Another Australian cabinet minister, Steve Ciobo, agreed the farmers’ situation was “cause for concern”.

“Let’s be frank, if we see in this case — people who are being thrown off their land, being persecuted, I’ve read of people being shot, rapes, all sorts of different things — then I do believe that there’s a role to be played,” he told broadcaster ABC.

– New drive to re-distribute land –

South Africa earlier said that the situation described by the Australian ministers “does not exist”.

“There is no reason for any government in the world to suspect that a section of South Africans is under danger from their own democratically elected government,” said the foreign ministry in an uncharacteristically blunt statement.

The ruling African National Congress announced at its conference in December that it would press ahead with plans to amend the constitution to allow for redistribution of land without compensation to the affected owner.

“We must — given the history we have had — work with urgency to significantly and sustainably escalate the pace of land reform,” Ramaphosa told parliament on Wednesday.

The government has not yet spelt out exactly how land would be redistributed.

Botched and often violent redistribution of land in neighbouring Zimbabwe under ex-leader Robert Mugabe left many farms in ruins, and the drop in production triggered an economic crisis that still haunts the country.

– ‘Scapegoats’ –

Campaign group AfriForum, which advocates for its largely white membership, many of whom speak Afrikaans, said farmers had been used as “scapegoats” for South Africa’s wider problems.
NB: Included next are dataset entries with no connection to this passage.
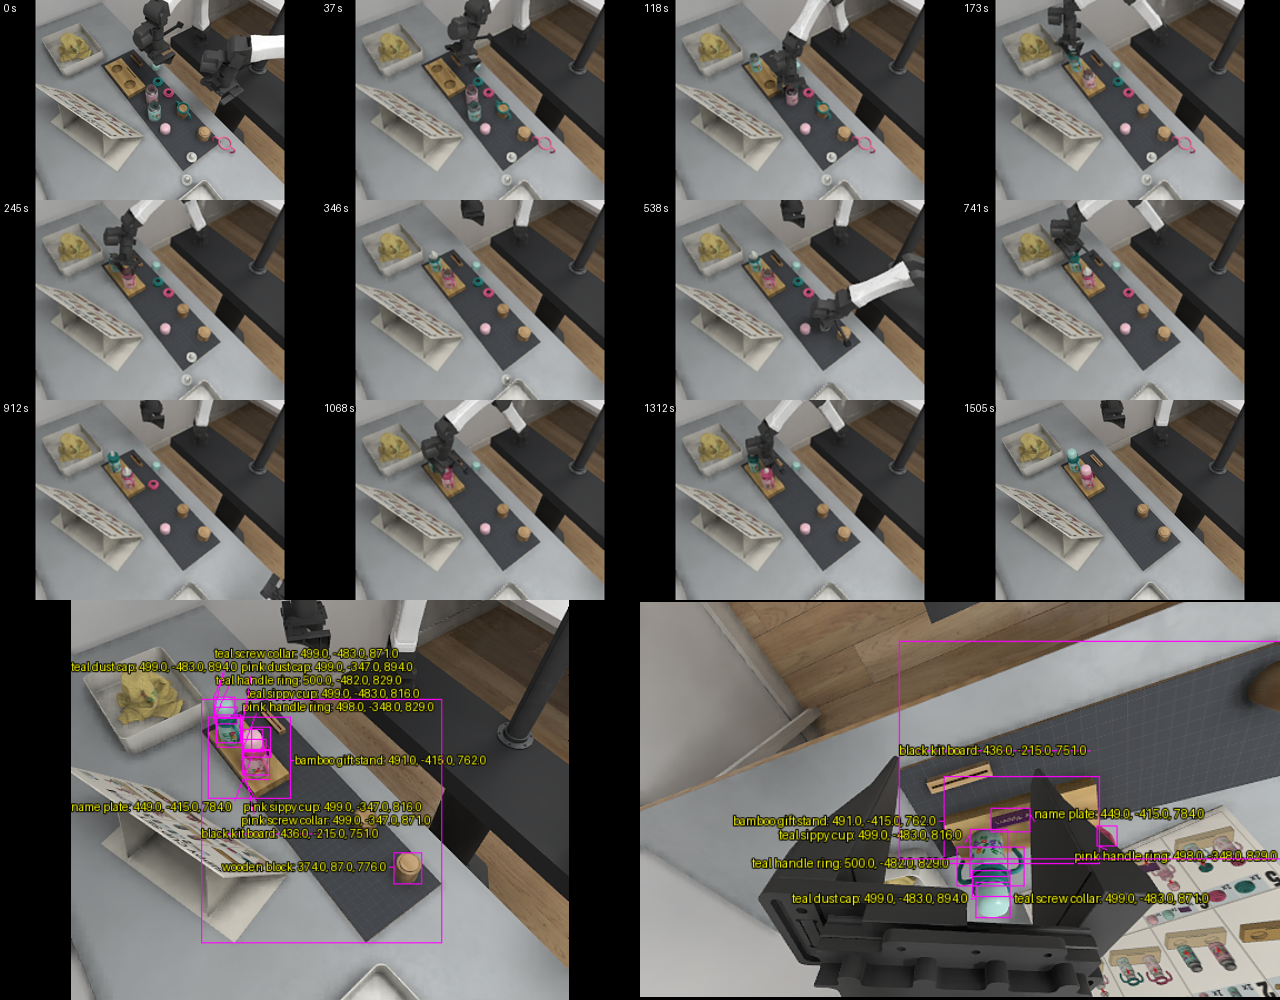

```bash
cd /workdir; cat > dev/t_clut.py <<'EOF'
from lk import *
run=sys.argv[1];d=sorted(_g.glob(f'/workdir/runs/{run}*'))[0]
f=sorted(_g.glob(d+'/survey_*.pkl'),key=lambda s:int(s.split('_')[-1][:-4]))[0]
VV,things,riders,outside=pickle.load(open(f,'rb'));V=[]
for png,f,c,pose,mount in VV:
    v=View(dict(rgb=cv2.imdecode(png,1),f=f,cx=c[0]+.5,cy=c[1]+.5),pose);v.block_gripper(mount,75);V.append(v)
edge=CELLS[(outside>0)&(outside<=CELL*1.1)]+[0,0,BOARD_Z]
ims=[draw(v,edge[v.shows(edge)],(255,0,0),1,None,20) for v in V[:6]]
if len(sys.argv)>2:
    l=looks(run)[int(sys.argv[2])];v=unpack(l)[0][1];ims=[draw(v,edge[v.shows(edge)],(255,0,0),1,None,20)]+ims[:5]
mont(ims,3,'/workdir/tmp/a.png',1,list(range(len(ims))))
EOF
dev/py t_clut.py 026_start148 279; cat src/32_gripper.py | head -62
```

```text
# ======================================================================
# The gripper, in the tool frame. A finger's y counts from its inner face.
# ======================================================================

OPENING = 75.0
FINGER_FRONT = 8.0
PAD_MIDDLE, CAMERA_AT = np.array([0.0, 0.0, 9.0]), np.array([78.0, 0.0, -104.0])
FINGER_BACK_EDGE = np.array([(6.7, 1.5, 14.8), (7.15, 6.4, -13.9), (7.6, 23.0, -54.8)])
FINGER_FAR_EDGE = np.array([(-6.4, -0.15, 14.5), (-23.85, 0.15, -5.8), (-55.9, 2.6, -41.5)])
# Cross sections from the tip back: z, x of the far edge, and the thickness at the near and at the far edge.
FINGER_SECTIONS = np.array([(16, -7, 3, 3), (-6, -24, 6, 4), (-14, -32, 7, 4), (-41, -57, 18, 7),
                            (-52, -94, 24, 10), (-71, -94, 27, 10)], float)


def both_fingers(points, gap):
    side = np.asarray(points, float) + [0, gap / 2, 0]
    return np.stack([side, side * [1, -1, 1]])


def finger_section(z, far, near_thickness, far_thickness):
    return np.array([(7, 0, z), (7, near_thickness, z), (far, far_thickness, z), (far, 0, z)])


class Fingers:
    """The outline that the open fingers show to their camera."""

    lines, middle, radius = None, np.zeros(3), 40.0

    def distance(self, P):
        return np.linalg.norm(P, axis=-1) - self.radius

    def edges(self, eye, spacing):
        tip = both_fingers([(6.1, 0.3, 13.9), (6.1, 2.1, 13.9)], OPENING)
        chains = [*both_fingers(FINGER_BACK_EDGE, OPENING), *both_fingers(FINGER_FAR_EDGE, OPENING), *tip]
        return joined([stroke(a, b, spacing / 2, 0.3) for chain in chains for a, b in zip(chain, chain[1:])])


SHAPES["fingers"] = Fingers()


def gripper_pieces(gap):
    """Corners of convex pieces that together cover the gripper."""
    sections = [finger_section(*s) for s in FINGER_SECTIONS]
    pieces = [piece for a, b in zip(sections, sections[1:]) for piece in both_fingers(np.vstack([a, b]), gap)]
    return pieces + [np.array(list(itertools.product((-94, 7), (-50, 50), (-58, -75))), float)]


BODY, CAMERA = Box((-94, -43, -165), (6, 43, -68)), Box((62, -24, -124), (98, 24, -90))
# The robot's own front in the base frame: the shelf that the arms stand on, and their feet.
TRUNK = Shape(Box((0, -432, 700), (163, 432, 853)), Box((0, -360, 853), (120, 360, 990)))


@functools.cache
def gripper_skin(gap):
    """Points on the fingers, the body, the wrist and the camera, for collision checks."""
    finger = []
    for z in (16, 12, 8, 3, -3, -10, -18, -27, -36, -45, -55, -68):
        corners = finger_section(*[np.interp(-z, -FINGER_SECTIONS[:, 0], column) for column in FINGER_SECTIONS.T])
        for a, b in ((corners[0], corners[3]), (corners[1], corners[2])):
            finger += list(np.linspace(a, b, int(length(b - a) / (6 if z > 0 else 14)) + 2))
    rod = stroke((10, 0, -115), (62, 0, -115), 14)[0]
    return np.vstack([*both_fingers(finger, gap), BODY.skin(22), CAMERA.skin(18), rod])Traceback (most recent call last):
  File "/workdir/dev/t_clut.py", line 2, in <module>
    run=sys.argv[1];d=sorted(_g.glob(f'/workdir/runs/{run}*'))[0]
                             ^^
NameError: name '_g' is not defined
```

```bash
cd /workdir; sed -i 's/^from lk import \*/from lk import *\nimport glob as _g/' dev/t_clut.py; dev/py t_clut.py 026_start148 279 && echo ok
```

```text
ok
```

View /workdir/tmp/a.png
“It must serve as a warning that South Africa runs the risk to lose even more productive, loyal citizens should their concerns about issues such as property rights not be listened to,” said AfriForum’s deputy chief executive Alana Bailey.

In October 2017 AfriForum put the murder rate for commercial farmers at 156 per 100,000 in 2016-17 — well above the national average of 34.1 per 100,000.

But independent fact-checking service AfricaCheck warned that it was impossible to definitively state the murder rate for farmers in South Africa.

“South Africa is a very violent society and many people, not just farmers, experience unacceptably high levels of serious crime,” Frans Cronje, head of the South African Institute for Race Relations, told AFP.

“It is futile and self-defeating to get into a conflict about whether farmers are more at risk than other South Africans.”

Up to 500,000 white South Africans have left the country in the past 30 years, according to official statistics, with Australia ranking as the top destination.